Replace 'm.contains k = false' by '¬ k ∈ m' in statements for insertI…

…fNewUnit

src/Std/Data/DHashMap/Lemmas.lean

@@ -990,7 +990,7 @@ theorem mem_insertMany_list [EquivBEq α] [LawfulHashable α]
   simp [mem_iff_contains]
 
 theorem mem_of_mem_insertMany_list [EquivBEq α] [LawfulHashable α]
-    {l : List ((a : α) × β a)} {k : α}  (mem : k ∈ (m.insertMany l))
+    {l : List ((a : α) × β a)} {k : α}  (mem : k ∈ m.insertMany l)
     (contains_eq_false : (l.map Sigma.fst).contains k = false) :
     k ∈ m :=
   Raw₀.contains_of_contains_insertMany_list ⟨m.1, _⟩ m.2 mem contains_eq_false
@@ -1335,74 +1335,81 @@ theorem mem_of_mem_insertManyIfNewUnit_list [EquivBEq α] [LawfulHashable α]
     k ∈ insertManyIfNewUnit m l → k ∈ m :=
   Raw₀.Const.contains_of_contains_insertManyIfNewUnit_list ⟨m.1, _⟩ m.2 contains_eq_false
 
-theorem getKey?_insertManyIfNewUnit_list_of_contains_eq_false_of_contains_eq_false
+theorem getKey?_insertManyIfNewUnit_list_of_not_mem_of_contains_eq_false
     [EquivBEq α] [LawfulHashable α] {l : List α} {k : α}
-    (contains_eq_false : m.contains k = false) (contains_eq_false' : l.contains k = false) :
-    getKey? (insertManyIfNewUnit m l) k = none :=
-  Raw₀.Const.getKey?_insertManyIfNewUnit_list_of_contains_eq_false_of_contains_eq_false
-    ⟨m.1, _⟩ m.2 contains_eq_false contains_eq_false'
+    (not_mem : ¬ k ∈ m) (contains_eq_false' : l.contains k = false) :
+    getKey? (insertManyIfNewUnit m l) k = none := by
+  simp only [mem_iff_contains, Bool.not_eq_true] at not_mem
+  exact Raw₀.Const.getKey?_insertManyIfNewUnit_list_of_contains_eq_false_of_contains_eq_false
+    ⟨m.1, _⟩ m.2 not_mem contains_eq_false'
 
-theorem getKey?_insertManyIfNewUnit_list_of_contains_eq_false_of_mem [EquivBEq α] [LawfulHashable α]
+theorem getKey?_insertManyIfNewUnit_list_of_not_mem_of_mem [EquivBEq α] [LawfulHashable α]
     {l : List α} {k k' : α} (k_beq : k == k')

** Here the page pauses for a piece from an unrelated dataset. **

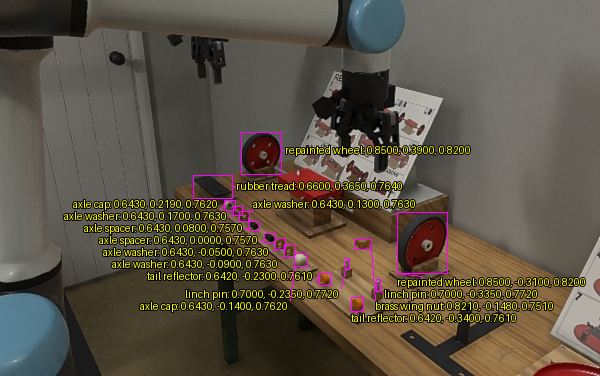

-    (contains_eq_false : m.contains k = false)
+    (not_mem : ¬ k ∈ m)
     (distinct : l.Pairwise (fun a b => (a == b) = false)) (mem : k ∈ l) :
-    getKey? (insertManyIfNewUnit m l) k' = some k :=
-  Raw₀.Const.getKey?_insertManyIfNewUnit_list_of_contains_eq_false_of_mem ⟨m.1, _⟩
-    m.2 k_beq contains_eq_false distinct mem
+    getKey? (insertManyIfNewUnit m l) k' = some k := by
+  simp only [mem_iff_contains, Bool.not_eq_true] at not_mem
+  exact Raw₀.Const.getKey?_insertManyIfNewUnit_list_of_contains_eq_false_of_mem ⟨m.1, _⟩
+    m.2 k_beq not_mem distinct mem
 
 theorem getKey?_insertManyIfNewUnit_list_of_mem [EquivBEq α] [LawfulHashable α]

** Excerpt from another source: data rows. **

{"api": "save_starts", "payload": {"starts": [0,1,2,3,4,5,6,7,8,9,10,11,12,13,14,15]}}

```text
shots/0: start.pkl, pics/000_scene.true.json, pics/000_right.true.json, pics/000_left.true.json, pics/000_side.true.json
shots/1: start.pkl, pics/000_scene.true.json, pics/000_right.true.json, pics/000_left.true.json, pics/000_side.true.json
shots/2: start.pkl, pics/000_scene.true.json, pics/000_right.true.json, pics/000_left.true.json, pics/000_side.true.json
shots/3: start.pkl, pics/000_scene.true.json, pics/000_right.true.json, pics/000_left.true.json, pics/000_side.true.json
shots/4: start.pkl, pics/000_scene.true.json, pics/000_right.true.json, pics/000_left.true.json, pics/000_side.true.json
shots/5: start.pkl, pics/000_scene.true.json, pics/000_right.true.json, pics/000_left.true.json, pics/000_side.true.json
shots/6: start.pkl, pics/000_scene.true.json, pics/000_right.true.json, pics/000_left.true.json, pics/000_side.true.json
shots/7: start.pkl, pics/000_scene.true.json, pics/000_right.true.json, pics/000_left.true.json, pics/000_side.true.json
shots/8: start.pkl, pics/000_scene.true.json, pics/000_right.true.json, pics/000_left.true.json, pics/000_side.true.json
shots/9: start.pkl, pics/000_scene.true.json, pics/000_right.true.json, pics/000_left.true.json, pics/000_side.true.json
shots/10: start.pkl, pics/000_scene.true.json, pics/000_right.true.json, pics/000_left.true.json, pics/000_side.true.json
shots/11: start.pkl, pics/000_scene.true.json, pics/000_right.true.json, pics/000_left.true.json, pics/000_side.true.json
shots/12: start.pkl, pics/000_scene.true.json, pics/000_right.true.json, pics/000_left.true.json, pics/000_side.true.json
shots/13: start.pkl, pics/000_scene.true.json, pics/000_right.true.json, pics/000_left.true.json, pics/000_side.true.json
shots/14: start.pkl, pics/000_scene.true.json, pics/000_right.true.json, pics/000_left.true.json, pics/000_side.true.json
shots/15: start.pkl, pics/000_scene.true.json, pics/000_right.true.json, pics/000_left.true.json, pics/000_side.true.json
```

     {l : List α} {k : α} (h' : k ∈ m) :
     getKey? (insertManyIfNewUnit m l) k = getKey? m k :=
   Raw₀.Const.getKey?_insertManyIfNewUnit_list_of_contains ⟨m.1, _⟩ m.2 h'
 
-theorem getKey_insertManyIfNewUnit_list_of_contains_eq_false_of_mem [EquivBEq α] [LawfulHashable α]
+theorem getKey_insertManyIfNewUnit_list_of_not_mem_of_mem [EquivBEq α] [LawfulHashable α]
     {l : List α}
     {k k' : α} (k_beq : k == k')
-    (contains_eq_false : m.contains k = false) (distinct : l.Pairwise (fun a b => (a == b) = false))
+    (not_mem : ¬ k ∈ m) (distinct : l.Pairwise (fun a b => (a == b) = false))
     (mem : k ∈ l) {h} :
-    getKey (insertManyIfNewUnit m l) k' h = k :=
-  Raw₀.Const.getKey_insertManyIfNewUnit_list_of_contains_eq_false_of_mem ⟨m.1, _⟩ m.2 k_beq
-    contains_eq_false distinct mem
+    getKey (insertManyIfNewUnit m l) k' h = k := by
+  simp only [mem_iff_contains, Bool.not_eq_true] at not_mem
+  exact Raw₀.Const.getKey_insertManyIfNewUnit_list_of_contains_eq_false_of_mem ⟨m.1, _⟩ m.2 k_beq
+    not_mem distinct mem
 
 theorem getKey_insertManyIfNewUnit_list_of_mem [EquivBEq α] [LawfulHashable α]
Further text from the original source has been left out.